If BinLattice<Type> has a function void SetNode(int n, int i, Type x);, how does the template parameter Type influence this function’s usage?
The third parameter x must be of the same type as Type with which the BinLattice object was instantiated. For BinLattice<double> prices;, x must be a double. For BinLattice<bool> policy;, x must be a bool.
Can std::vector itself be considered an example of a class template? Explain briefly.
Yes, std::vector is a class template from the C++ Standard Library. You use it like std::vector<int>, std::vector<double>, or std::vector<MyClass>, where the type in the angle brackets is the template argument specifying what type of elements the vector will hold.

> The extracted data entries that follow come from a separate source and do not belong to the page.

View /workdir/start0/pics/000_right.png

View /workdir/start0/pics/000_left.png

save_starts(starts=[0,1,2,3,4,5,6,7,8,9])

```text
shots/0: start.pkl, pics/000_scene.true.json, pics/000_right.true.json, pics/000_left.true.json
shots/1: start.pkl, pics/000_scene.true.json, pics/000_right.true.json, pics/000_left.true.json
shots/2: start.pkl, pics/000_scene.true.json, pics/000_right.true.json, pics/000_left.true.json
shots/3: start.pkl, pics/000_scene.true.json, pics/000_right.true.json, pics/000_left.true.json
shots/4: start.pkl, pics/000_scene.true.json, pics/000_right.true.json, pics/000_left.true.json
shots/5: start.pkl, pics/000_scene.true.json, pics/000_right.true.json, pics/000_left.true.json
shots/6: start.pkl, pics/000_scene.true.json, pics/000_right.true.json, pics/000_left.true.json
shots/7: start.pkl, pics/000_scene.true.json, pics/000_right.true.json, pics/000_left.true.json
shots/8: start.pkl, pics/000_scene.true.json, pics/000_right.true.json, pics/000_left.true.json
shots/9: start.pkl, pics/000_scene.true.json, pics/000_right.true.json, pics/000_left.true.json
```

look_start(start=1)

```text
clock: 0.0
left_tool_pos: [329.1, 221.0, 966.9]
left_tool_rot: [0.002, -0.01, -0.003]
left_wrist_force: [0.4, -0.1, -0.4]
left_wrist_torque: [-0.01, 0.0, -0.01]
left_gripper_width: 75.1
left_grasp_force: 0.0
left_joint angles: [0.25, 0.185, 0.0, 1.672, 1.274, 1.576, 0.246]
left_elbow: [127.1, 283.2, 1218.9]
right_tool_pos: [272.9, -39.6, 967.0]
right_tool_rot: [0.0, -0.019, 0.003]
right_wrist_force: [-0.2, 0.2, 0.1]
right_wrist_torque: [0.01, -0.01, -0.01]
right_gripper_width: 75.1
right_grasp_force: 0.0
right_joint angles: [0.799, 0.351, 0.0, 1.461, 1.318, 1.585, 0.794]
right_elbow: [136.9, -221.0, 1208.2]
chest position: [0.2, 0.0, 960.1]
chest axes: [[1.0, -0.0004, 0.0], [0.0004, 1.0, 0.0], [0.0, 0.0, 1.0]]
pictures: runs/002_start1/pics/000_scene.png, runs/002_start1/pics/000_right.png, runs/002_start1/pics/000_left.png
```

What is ‘generic programming’ and how do templates facilitate it?
Generic programming is a style of computer programming in which algorithms are written in terms of to-be-specified-later types that are then instantiated when needed for specific types provided as parameters. Templates are the C++ mechanism for achieving this, allowing code to be written once and used with various data types.
When designing a function template that performs an operation (e.g., comparison with < as in myMin), what is an implicit assumption about the types T that can be used with it?
The template assumes that the operations used within its body (like < for myMin, or + if it were a sum template) are valid and defined for any type T with which the template is instantiated. If T doesn’t support those operations, a compile error will occur.